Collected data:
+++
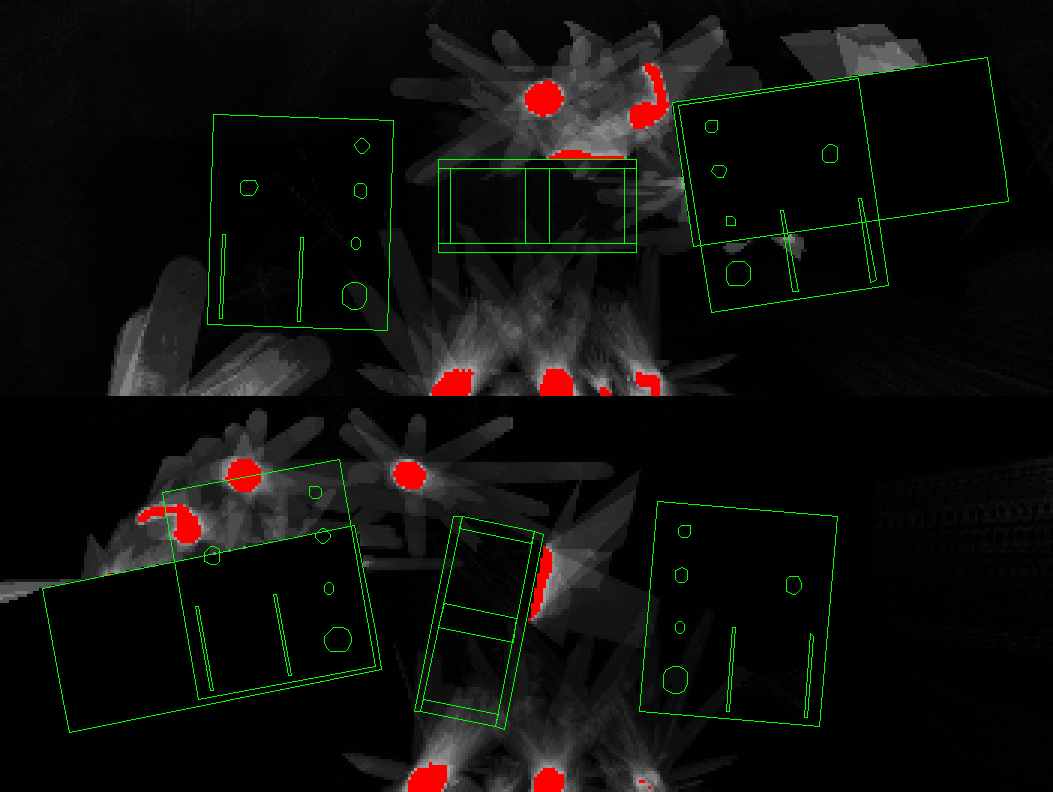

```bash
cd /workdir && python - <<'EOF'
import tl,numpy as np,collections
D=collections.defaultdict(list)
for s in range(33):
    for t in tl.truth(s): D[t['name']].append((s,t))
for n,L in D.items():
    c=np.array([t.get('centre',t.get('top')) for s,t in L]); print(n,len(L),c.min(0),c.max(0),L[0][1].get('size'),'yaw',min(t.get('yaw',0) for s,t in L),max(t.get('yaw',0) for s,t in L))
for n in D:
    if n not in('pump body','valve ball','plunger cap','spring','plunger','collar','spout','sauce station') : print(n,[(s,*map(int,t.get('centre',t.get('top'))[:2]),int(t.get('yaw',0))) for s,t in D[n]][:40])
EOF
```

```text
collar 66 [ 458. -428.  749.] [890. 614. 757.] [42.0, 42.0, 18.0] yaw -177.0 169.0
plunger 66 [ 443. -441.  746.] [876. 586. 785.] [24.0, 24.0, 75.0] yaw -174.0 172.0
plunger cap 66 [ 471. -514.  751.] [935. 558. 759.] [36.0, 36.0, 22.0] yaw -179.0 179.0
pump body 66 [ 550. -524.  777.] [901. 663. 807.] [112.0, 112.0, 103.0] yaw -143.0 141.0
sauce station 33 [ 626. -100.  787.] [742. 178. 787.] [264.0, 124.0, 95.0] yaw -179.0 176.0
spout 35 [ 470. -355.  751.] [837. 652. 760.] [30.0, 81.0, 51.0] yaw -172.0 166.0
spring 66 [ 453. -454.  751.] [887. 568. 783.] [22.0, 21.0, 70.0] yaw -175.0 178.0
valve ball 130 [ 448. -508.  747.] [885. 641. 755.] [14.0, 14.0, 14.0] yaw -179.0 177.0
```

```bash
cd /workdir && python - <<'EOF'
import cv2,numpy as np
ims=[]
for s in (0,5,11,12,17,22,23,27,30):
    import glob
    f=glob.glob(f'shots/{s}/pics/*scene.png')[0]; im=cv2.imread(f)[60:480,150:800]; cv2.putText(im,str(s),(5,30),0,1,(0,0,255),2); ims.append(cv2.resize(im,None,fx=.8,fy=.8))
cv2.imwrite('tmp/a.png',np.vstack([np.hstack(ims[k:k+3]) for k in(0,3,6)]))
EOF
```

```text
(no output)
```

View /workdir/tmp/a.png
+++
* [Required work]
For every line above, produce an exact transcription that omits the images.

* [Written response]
```bash
cd /workdir && python - <<'EOF'
import tl,numpy as np,collections
D=collections.defaultdict(list)
for s in range(33):
    for t in tl.truth(s): D[t['name']].append((s,t))
for n,L in D.items():
    c=np.array([t.get('centre',t.get('top')) for s,t in L]); print(n,len(L),c.min(0),c.max(0),L[0][1].get('size'),'yaw',min(t.get('yaw',0) for s,t in L),max(t.get('yaw',0) for s,t in L))
for n in D:
    if n not in('pump body','valve ball','plunger cap','spring','plunger','collar','spout','sauce station') : print(n,[(s,*map(int,t.get('centre',t.get('top'))[:2]),int(t.get('yaw',0))) for s,t in D[n]][:40])
EOF
```

```text
collar 66 [ 458. -428.  749.] [890. 614. 757.] [42.0, 42.0, 18.0] yaw -177.0 169.0
plunger 66 [ 443. -441.  746.] [876. 586. 785.] [24.0, 24.0, 75.0] yaw -174.0 172.0
plunger cap 66 [ 471. -514.  751.] [935. 558. 759.] [36.0, 36.0, 22.0] yaw -179.0 179.0
pump body 66 [ 550. -524.  777.] [901. 663. 807.] [112.0, 112.0, 103.0] yaw -143.0 141.0
sauce station 33 [ 626. -100.  787.] [742. 178. 787.] [264.0, 124.0, 95.0] yaw -179.0 176.0
spout 35 [ 470. -355.  751.] [837. 652. 760.] [30.0, 81.0, 51.0] yaw -172.0 166.0
spring 66 [ 453. -454.  751.] [887. 568. 783.] [22.0, 21.0, 70.0] yaw -175.0 178.0
valve ball 130 [ 448. -508.  747.] [885. 641. 755.] [14.0, 14.0, 14.0] yaw -179.0 177.0
```

```bash
cd /workdir && python - <<'EOF'
import cv2,numpy as np
ims=[]
for s in (0,5,11,12,17,22,23,27,30):
    import glob
    f=glob.glob(f'shots/{s}/pics/*scene.png')[0]; im=cv2.imread(f)[60:480,150:800]; cv2.putText(im,str(s),(5,30),0,1,(0,0,255),2); ims.append(cv2.resize(im,None,fx=.8,fy=.8))
cv2.imwrite('tmp/a.png',np.vstack([np.hstack(ims[k:k+3]) for k in(0,3,6)]))
EOF
```

```text
(no output)
```

View /workdir/tmp/a.png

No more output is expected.